Les pédiatres allemands exigent des règles strictes sur les réseaux sociaux, qualifiant les plateformes de « malades et stupides » pour la jeunesse
L'association allemande des pédiatres affirme que les réseaux sociaux rendent les jeunes « malades et stupides », accuse les parents de grave défaillance et exhorte le gouvernement à suivre l'exemple de la France en matière d'interdiction par âge des plateformes.
L'alarme des pédiatres
Le Berufsverband der Kinder- und Jugendärzte (BVKJ), l'association professionnelle allemande des pédiatres, exige des règles juridiques plus strictes pour les plateformes en ligne comme TikTok et Facebook, invoquant ce qu'elle considère comme un préjudice avéré pour les jeunes utilisateurs. Jakob Maske, porte-parole fédéral du BVKJ et pédiatre à Berlin-Schöneberg depuis 30 ans, a déclaré au « Neue Osnabrücker Zeitung » dans un entretien publié samedi que les conséquences de l'utilisation des réseaux sociaux chez les enfants deviennent de plus en plus visibles dans sa pratique quotidienne. Il a indiqué que les cas d'utilisation risquée des écrans augmentent régulièrement et que le gouvernement fédéral et le ministre de la Santé Carsten Linnemann (CDU) doivent enfin agir.
Que les réseaux sociaux rendent les jeunes malades et stupides est prouvé depuis longtemps.
Le BVKJ est désormais ouvert à une interdiction des réseaux sociaux pour les enfants jusqu'à environ 14 ans, a déclaré Maske, à condition que les restrictions d'âge ne puissent être contournées par les utilisateurs. Il a cité l'Angleterre comme exemple d'un pays qui a fixé des conditions nationales pour les plateformes, arguant que l'Allemagne a les moyens de faire de même. « Il est possible depuis longtemps de fixer des conditions nationales pour les plateformes », a-t-il déclaré.
Défaillance parentale
Maske a adressé de vives critiques aux parents, les accusant de ne pas fixer de limites à l'utilisation des écrans.
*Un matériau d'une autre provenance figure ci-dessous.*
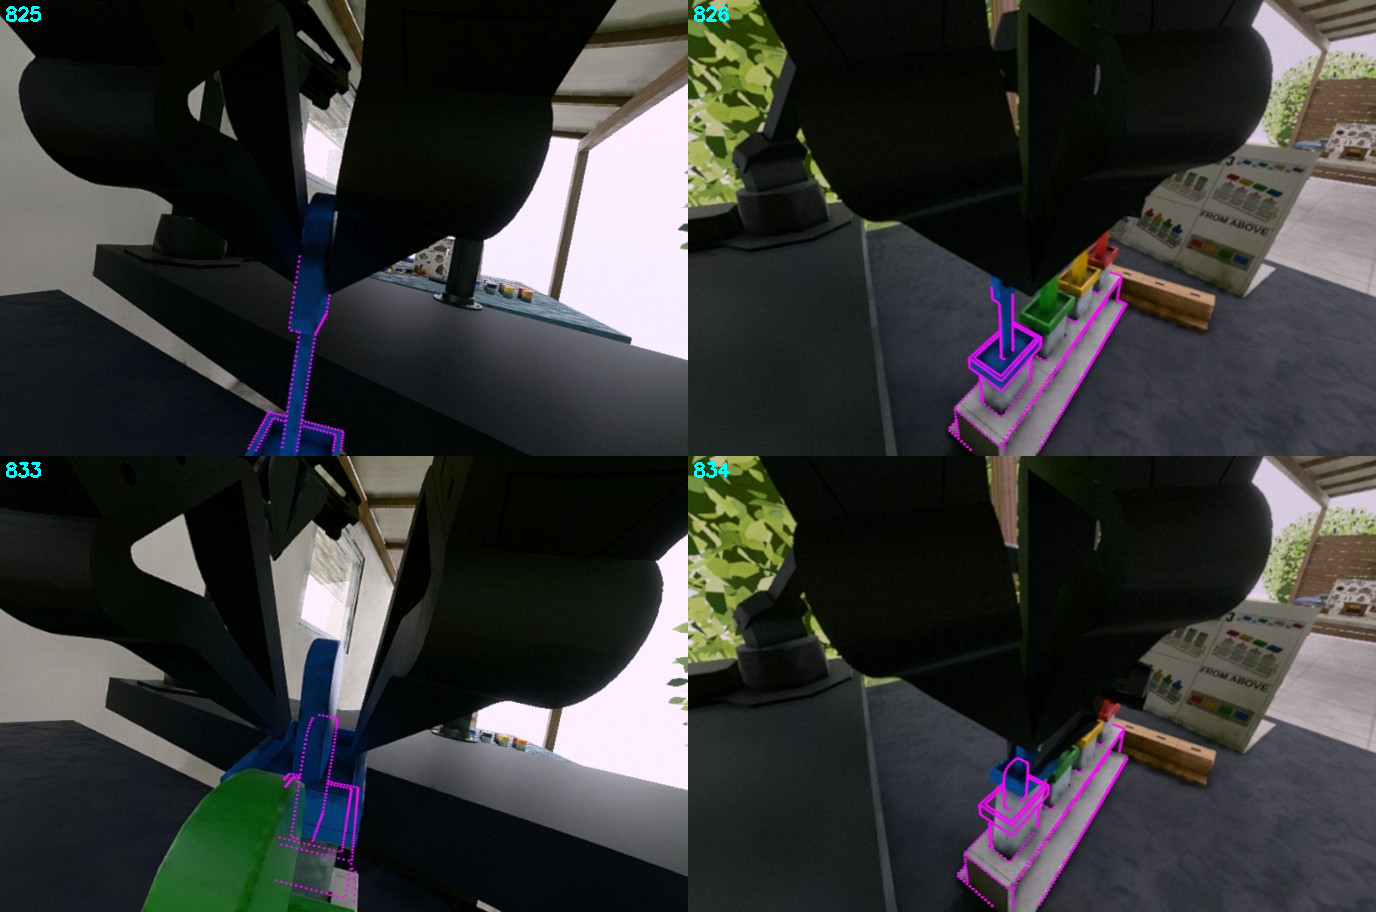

Il a déclaré que les parents doivent fixer des limites et servir eux-mêmes de modèles, mais que cela arrive beaucoup trop rarement : soit ils n'essaient pas, soit ils échouent lorsqu'ils tentent d'imposer des règles. Il a décrit voir des parents et des enfants collés à leur smartphone dans sa salle d'attente, et a noté que même les tout-petits reçoivent des écouteurs et des tablettes pour les occuper. La directive des pédiatres, a-t-il dit, est « pas d'écran avant trois ans ».
Malheureusement, il y a une grave défaillance des parents en ce qui concerne les réseaux sociaux et l'utilisation des écrans.
Les enfants peuvent difficilement échapper à l'influence flagrante des plateformes, et il n'est presque plus possible pour les jeunes de se forger leur propre opinion libre.
Paysage réglementaire international
Le débat sur l'impact des réseaux sociaux sur les enfants se poursuit dans de nombreux pays depuis un certain temps. La France est devenue le premier pays de l'UE à adopter une interdiction des réseaux sociaux pour les enfants et adolescents de moins de 15 ans. Plusieurs autres États membres, dont l'Espagne, la Grèce et l'Autriche, prévoient de légiférer sur des restrictions similaires pour les mineurs jusqu'à un certain âge. En Allemagne, la ministre de la Famille Karin Prien (CDU) a annoncé son intention d'introduire une telle interdiction, une proposition qui reste vivement contestée. L'Australie, considérée comme un pionnier avec sa propre interdiction, a depuis reconnu des problèmes de mise en œuvre.
Réductions en psychothérapie
Au-delà de la régulation des plateformes, Maske a lancé un appel au ministre de la Santé Linnemann pour qu'il annule les réductions prévues des services de psychothérapie. À partir du début de l'année prochaine, des réductions des thérapies de courte durée devraient allonger les délais d'attente pour les jeunes patients. Maske a déclaré que les adolescents souffrant de troubles mentaux attendent déjà environ trois quarts d'an pour un rendez-vous. Restreindre davantage les soins, a-t-il soutenu, va dans la mauvaise direction compte tenu du nombre élevé de cas.
Il s'agit de l'avenir de nos enfants et donc de notre société.